Integrating AI into Pathological Diagnosis: A Seamless Approach

Advancements in artificial intelligence (AI) are increasingly transforming the landscape of medical diagnostics, particularly in pathology. A collaborative initiative involving Friedrich-Alexander-Universität Erlangen-Nürnberg (FAU) and Gravina Hospital in Caltagirone, Italy, illustrates how AI can be effectively incorporated into clinical settings, particularly within a fully digital pathology department. These findings have been documented in the journal Genome Medicine.

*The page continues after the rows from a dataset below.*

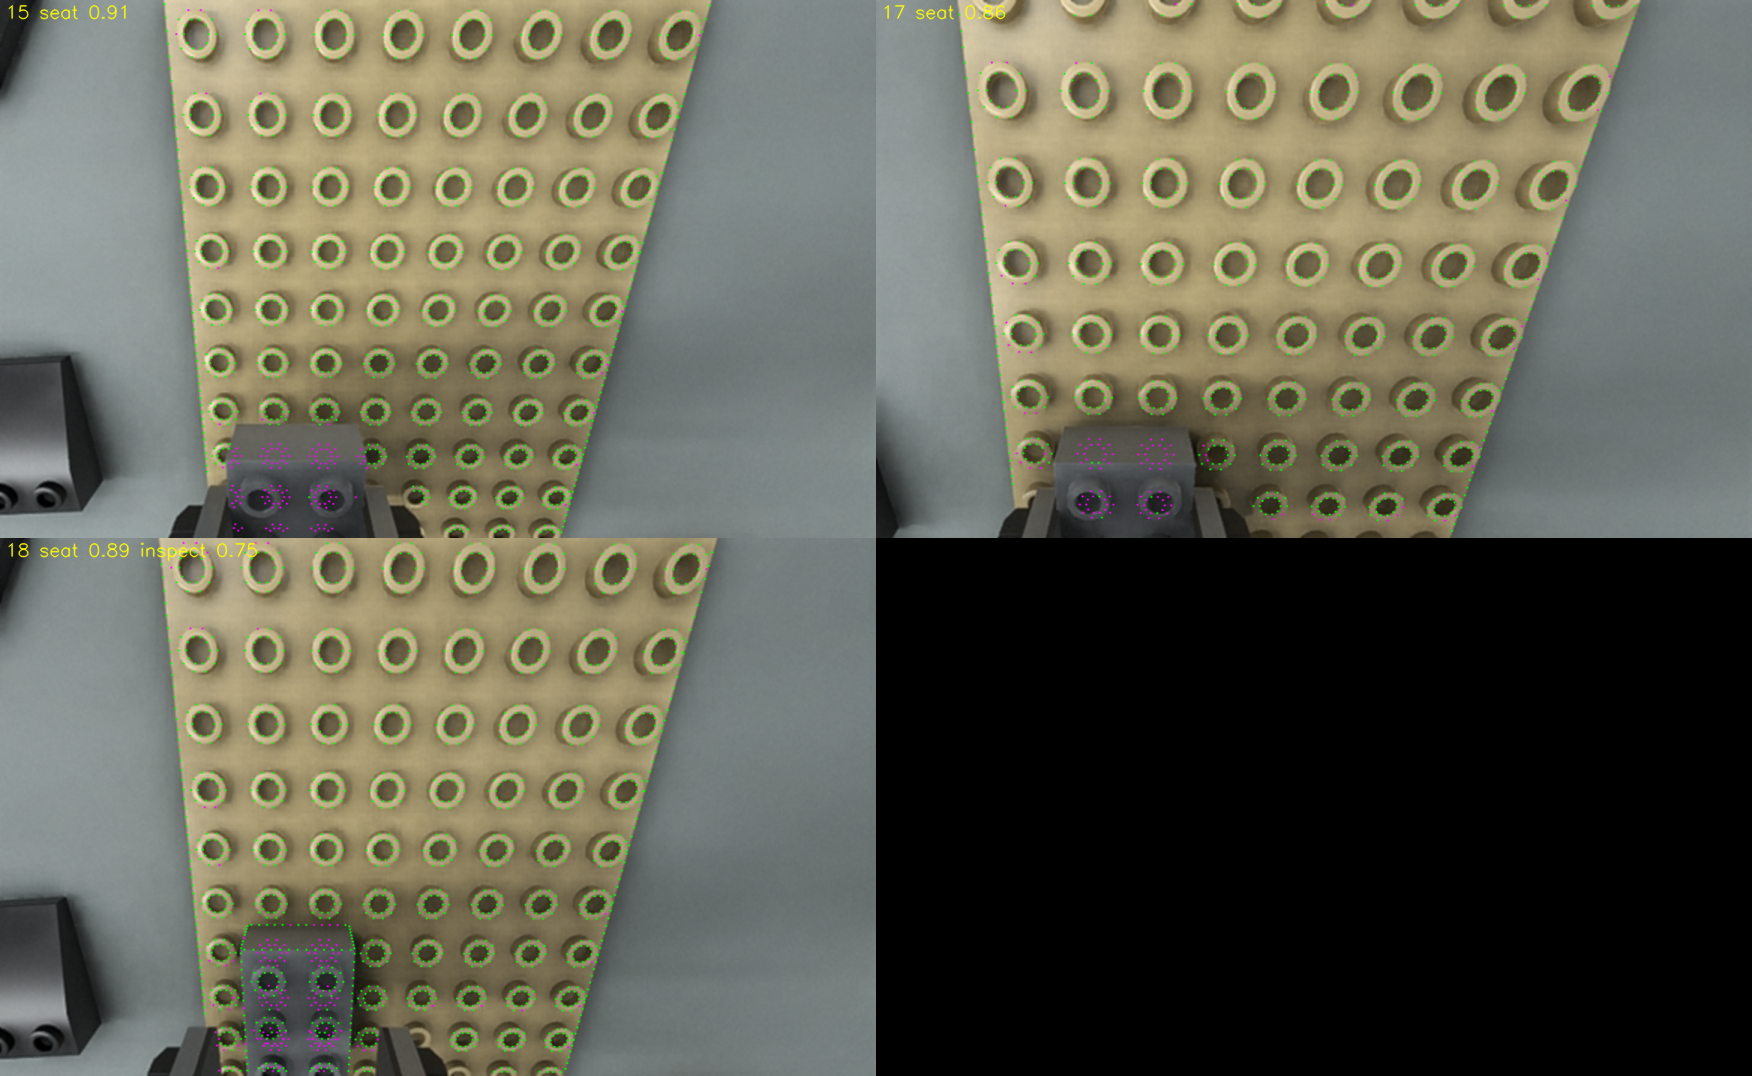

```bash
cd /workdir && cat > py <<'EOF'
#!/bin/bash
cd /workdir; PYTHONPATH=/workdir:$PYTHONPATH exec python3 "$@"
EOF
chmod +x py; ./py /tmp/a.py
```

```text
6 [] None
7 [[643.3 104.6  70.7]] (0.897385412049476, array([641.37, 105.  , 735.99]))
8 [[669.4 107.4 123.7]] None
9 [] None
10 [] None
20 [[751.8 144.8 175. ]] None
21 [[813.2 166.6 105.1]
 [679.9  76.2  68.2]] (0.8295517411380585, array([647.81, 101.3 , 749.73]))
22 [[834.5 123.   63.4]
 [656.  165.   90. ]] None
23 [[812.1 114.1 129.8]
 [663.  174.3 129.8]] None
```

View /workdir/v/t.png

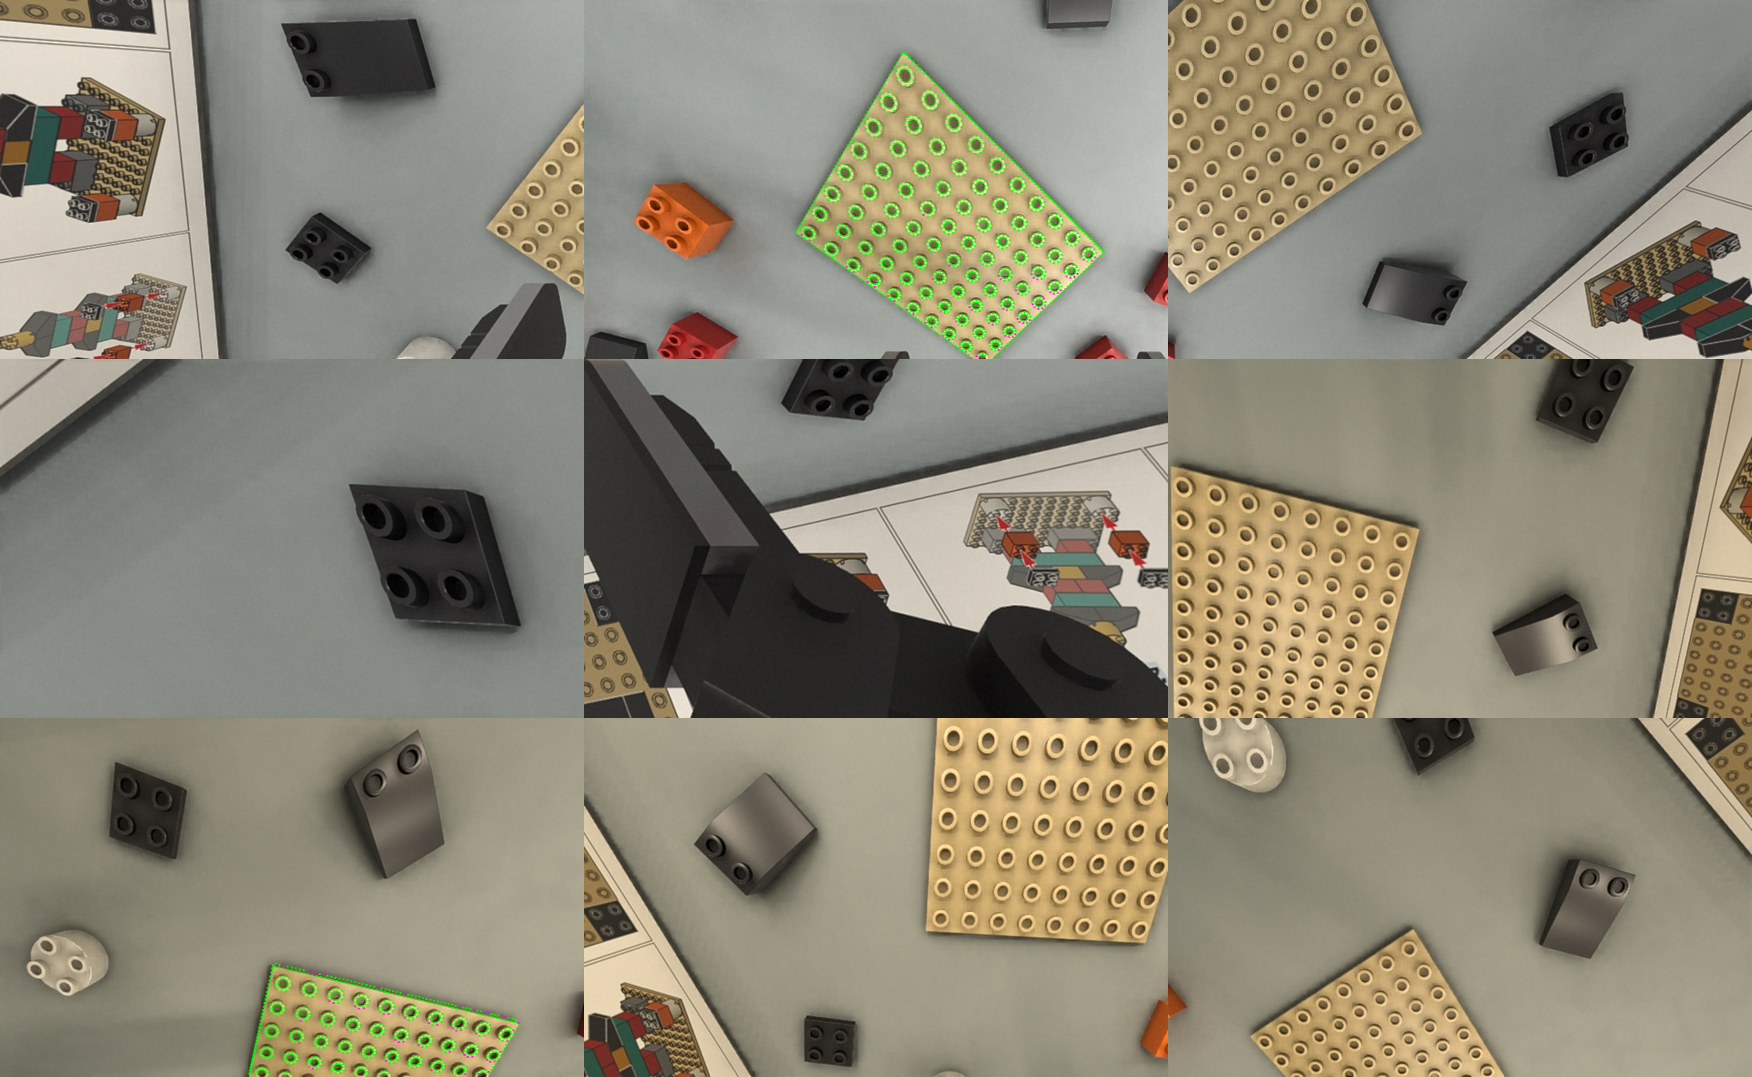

In Germany alone, over 1.4 million patients are diagnosed and treated for cancer annually. Following the surgical removal of a tumor, the pathological examination of tissue samples is critical for determining the cancer type, assessing malignancy, and deciding on treatment options such as chemotherapy. AI algorithms offer assistance in these areas, for instance, by identifying malignant transformations in digitized tissue samples. Despite this potential, many healthcare facilities have not fully harnessed AI technologies due to challenges in the examination process.

Conventional pathology practices rely heavily on microscopes to assess tissue samples, which limits the integration of AI. According to a researcher from the Department of Nephropathology at UKER, the digitization of histopathological samples to yield high-resolution images is still not widespread. Conversely, Gravina Hospital has taken significant strides in this area by routinely digitizing all tissue samples, addressing the common issue of data availability.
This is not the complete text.